The Fairy Tale Version
Not every horror story starts with a villain. Some start with a pioneer.
The Brothers Grimm collected their stories from the same German-speaking world that later produced the clinical frameworks we still argue about today. In the originals, children got abandoned in forests, eaten, disposed of by the people supposed to protect them. Then the stories got sanitised. The horror edited out. Made palatable for children.
The same thing happened to the history of autism.
The person who actually got there first was Grunya Efimovna Sukhareva — a Jewish psychiatrist from Kyiv who published the first clinical description of autism in 1925. Six boys. Social withdrawal, restricted interests, sensory sensitivities — children who today some would mislabel as high functioning, or not real autism. These are the children the field was built on. In 2015, Manouilenko and Bejerot compared her original descriptions point-by-point with the DSM-5. Every major criterion matched.
Sukhareva's boys and girls would today be told they are not real autistics by the same people defending a history that erased the woman who documented them.
In 1927 she published a follow-up describing five girls — greater emotional dysregulation, subtler motor differences, stronger social camouflage. Where the boys were called "talking machines," the girls were labelled difficult. Eccentric. The field didn't just erase the girls. It erased what she had already proven: that the presentation changes by sex, that camouflage is not neurotypicality, that "difficult" is a label applied to a child whose needs were never met. Sukhareva saw them in 1927. The field spent nearly a century pretending they were invisible. What happened to the girls who couldn't mask — the ones who didn't pass for eccentric — is a different and darker chapter of the same story.

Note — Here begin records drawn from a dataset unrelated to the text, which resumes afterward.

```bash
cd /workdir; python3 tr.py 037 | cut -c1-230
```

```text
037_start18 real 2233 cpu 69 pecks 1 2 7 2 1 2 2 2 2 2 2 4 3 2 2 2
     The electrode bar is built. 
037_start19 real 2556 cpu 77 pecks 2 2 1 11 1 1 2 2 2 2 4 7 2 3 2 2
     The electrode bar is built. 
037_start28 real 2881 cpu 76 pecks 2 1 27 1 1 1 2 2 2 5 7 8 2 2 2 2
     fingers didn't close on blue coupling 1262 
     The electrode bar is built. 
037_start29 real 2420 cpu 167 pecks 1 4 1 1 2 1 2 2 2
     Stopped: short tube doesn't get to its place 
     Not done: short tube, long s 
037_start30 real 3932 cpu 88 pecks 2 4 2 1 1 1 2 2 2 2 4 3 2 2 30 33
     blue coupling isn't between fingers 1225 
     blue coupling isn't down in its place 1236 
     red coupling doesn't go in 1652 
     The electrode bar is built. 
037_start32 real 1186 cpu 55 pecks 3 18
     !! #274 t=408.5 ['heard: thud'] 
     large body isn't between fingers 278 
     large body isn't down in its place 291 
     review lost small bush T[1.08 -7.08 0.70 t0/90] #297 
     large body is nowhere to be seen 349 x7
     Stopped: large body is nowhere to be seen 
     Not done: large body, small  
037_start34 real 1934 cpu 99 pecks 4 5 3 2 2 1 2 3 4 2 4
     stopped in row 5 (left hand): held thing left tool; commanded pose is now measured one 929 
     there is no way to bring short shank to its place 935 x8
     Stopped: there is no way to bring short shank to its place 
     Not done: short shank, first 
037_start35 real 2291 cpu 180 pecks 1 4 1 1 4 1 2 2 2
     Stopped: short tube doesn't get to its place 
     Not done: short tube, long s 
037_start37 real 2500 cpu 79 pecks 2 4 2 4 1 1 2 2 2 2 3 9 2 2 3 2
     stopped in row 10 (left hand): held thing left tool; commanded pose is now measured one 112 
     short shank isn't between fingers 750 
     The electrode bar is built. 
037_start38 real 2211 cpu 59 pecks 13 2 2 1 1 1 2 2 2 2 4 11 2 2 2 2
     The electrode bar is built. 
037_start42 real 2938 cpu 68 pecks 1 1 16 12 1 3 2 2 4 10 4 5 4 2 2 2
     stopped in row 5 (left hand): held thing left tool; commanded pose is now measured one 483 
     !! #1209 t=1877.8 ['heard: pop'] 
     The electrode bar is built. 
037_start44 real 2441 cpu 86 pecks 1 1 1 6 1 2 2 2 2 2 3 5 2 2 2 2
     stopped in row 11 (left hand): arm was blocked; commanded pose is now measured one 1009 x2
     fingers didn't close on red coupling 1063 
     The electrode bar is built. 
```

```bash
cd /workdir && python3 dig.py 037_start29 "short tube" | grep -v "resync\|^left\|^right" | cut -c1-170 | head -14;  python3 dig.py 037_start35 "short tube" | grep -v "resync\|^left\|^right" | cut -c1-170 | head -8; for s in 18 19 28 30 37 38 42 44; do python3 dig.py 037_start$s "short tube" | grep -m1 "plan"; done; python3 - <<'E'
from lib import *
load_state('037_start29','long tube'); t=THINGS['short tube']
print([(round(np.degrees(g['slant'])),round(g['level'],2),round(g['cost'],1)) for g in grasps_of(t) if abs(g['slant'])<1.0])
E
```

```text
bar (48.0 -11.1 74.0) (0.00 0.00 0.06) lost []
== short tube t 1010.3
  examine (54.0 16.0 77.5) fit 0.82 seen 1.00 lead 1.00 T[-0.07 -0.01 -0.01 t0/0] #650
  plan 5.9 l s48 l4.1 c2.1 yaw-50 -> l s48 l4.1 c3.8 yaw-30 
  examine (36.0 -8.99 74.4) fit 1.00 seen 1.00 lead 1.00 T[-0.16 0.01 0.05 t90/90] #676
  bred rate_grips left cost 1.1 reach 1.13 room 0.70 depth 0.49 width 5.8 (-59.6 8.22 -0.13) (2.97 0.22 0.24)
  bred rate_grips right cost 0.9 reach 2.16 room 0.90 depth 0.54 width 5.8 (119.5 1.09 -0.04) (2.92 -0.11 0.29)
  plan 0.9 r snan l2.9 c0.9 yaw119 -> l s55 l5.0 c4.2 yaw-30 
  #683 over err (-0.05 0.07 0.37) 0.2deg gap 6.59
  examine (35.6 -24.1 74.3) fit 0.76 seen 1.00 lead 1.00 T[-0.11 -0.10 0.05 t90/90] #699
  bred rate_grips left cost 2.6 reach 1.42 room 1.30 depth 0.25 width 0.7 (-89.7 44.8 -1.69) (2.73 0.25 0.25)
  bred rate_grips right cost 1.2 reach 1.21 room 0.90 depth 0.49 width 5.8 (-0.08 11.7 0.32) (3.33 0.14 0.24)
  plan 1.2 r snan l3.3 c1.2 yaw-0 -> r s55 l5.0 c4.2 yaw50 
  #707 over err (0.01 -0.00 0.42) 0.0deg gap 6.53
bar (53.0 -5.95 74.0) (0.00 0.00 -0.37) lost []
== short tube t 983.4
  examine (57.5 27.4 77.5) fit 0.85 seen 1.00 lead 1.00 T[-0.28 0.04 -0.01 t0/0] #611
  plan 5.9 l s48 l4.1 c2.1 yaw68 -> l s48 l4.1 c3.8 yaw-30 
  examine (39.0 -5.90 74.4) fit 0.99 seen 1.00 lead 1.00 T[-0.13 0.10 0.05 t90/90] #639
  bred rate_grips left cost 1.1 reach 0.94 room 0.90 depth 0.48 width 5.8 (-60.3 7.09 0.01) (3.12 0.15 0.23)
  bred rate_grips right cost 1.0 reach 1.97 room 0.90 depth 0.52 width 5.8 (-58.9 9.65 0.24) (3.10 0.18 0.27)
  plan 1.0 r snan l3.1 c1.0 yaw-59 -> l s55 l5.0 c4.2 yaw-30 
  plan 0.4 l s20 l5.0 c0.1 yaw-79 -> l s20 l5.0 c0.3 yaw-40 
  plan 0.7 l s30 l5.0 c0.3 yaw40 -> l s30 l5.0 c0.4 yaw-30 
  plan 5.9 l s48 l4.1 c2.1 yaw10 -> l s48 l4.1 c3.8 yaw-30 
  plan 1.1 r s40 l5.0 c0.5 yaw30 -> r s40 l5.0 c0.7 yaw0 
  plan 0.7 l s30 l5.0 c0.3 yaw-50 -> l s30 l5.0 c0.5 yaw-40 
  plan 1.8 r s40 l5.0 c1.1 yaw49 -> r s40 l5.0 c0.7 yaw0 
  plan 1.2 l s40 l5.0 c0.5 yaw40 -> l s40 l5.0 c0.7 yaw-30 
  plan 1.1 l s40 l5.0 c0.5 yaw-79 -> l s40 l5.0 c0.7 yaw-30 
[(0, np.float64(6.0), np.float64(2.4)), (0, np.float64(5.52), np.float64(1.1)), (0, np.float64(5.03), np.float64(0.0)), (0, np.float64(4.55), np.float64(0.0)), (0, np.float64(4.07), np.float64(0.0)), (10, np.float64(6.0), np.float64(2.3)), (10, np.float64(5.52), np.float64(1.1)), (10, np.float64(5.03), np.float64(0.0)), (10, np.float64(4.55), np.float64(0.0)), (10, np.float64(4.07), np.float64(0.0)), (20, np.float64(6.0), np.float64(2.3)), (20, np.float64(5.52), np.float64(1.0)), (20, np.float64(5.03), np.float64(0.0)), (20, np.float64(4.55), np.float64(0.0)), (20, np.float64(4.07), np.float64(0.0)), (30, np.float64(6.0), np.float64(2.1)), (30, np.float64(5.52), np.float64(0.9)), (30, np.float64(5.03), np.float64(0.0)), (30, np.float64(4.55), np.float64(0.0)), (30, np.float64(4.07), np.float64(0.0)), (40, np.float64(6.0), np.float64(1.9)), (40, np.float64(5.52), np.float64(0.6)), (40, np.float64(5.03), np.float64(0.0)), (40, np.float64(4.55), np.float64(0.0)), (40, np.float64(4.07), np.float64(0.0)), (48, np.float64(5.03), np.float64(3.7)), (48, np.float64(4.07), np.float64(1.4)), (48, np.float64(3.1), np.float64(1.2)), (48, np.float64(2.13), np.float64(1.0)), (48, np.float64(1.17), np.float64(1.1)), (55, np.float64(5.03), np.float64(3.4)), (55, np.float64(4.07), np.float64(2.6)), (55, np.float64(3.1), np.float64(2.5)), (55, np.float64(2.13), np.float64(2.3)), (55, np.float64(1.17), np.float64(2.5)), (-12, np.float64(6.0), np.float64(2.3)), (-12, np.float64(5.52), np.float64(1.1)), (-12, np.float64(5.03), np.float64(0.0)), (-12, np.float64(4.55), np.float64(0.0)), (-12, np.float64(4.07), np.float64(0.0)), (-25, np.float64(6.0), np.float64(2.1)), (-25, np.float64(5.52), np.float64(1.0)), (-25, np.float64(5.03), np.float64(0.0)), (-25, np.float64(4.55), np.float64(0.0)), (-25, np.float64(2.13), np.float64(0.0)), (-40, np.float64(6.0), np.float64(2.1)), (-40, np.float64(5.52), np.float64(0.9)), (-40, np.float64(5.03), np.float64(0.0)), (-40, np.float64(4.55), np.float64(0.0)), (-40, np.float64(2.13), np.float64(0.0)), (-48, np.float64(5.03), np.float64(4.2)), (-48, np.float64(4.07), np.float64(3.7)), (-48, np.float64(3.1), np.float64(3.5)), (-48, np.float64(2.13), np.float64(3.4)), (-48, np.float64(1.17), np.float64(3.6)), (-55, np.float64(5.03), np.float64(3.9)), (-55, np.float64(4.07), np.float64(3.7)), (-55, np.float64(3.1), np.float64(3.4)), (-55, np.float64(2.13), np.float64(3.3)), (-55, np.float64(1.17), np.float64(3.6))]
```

She was not alone in seeing clearly. Georg Frankl and Anni Weiss, two Jewish doctors working in Vienna in the early 1930s, described the same traits a decade before Kanner and Asperger. Frankl later went to work for Kanner. The work survived. The names didn't.
She didn't sort. She documented. She built schools. She followed children over years with the goal of keeping them connected to real life. She left no mechanism for deciding who was worth saving.
Then Hans Asperger came along, claimed novelty, and the field named itself after him. Sukhareva's 1926 German-language paper had appeared in one of the only psychiatry journals in existence — one Asperger demonstrably cited for other work. Lorna Wing told historian Adam Feinstein that Asperger may have read it. Sula Wolff, who produced the first English translation of Sukhareva's work in 1996, noted that his literature review was incomplete and that he failed to mention the account of six cases exactly like his own. Whether he read her work and chose not to cite it, or could not credit a Jewish academic under the regime he was operating within, the omission was consequential.
His record is contested but documented. Czech (2018) and Sheffer (2018) established that Asperger referred disabled children to Am Spiegelgrund, a Vienna clinic inside the Nazi child euthanasia programme where nearly 800 children died. One documented case is Herta Schreiber — a child Asperger described in writing as an "unbearable burden to her mother" and "incurable," knowing the clinic was a collection point for child murder. Tatzer et al. argued in 2022 that there was no evidence he knew the true purpose. Czech rebutted directly: Viennese citizens were protesting institutional mortality rates months before the referrals, Asperger was a member of virulently antisemitic organisations by 1940, and he was signing diagnoses with Heil Hitler by 1938. He told the parents it was for the best. He framed it as care.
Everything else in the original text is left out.